Adrián Pumares Suárez (born 14 June 1989) is a Spanish politician of the party Asturias Forum. He has been the secretary general of the party since 2018. He was elected to the General Junta of the Principality of Asturias in 2019.

==Biography==
Pumares was born in Laviana in Asturias. His grandfather and father were miners, and he graduated in economics from the University of Oviedo.

Pumares joined the Asturias Forum shortly after it was founded as a splinter from the People's Party (PP) in 2011. He was elected to the town council in Laviana in 2015 but resigned due to concentrating on his professional career.

In September 2018, Carmen Moriyón, president of the Asturias Forum, named Pumares as secretary general.

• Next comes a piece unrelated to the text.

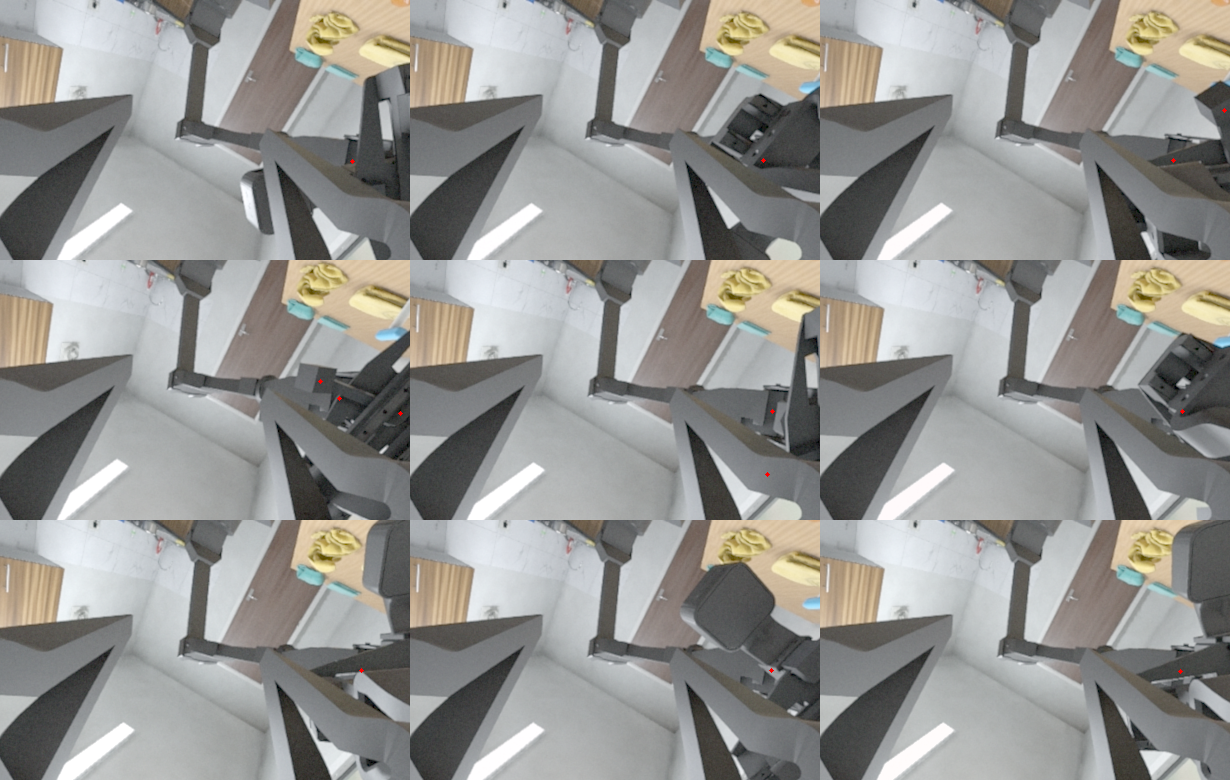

In the 2019 Asturian regional election, only two members of the party were elected to the General Junta of the Principality of Asturias, namely Moriyón and Pumares; the former resigned before taking her seat, leaving the spokesmanship of the party to Pumares.

In October 2021, Pumares supported the government of Adrián Barbón – led by the Spanish Socialist Workers' Party (PSOE) and aided by the United Left (IU) and Podemos – in legislation concerning co-official status for the Asturian language. He was subsequently attacked on billboards by Vox, who accused him of "imposing on a million Asturians a language that is not theirs". Later, Vox released another billboard showing Barbón and Pumares kissing each other, with the slogan "The Adrians want to slip their tongue on you".

At the 5th Congress of the Asturian Forum in October 2022, Moriyón was re-elected to the presidency unanimously, and Pumares named the lead candidate for the 2023 Asturian regional election. The party fell to only having him as a deputy in the legislature. While Moriyón formed a pact with Vox in order to be re-elected mayor of Gijón, Pumares said that such an arrangement made him "uncomfortable"; he said that Vox wished to take powers away from Asturias and that he would support legislation whether from the PSOE or PP as long as it benefitted the region.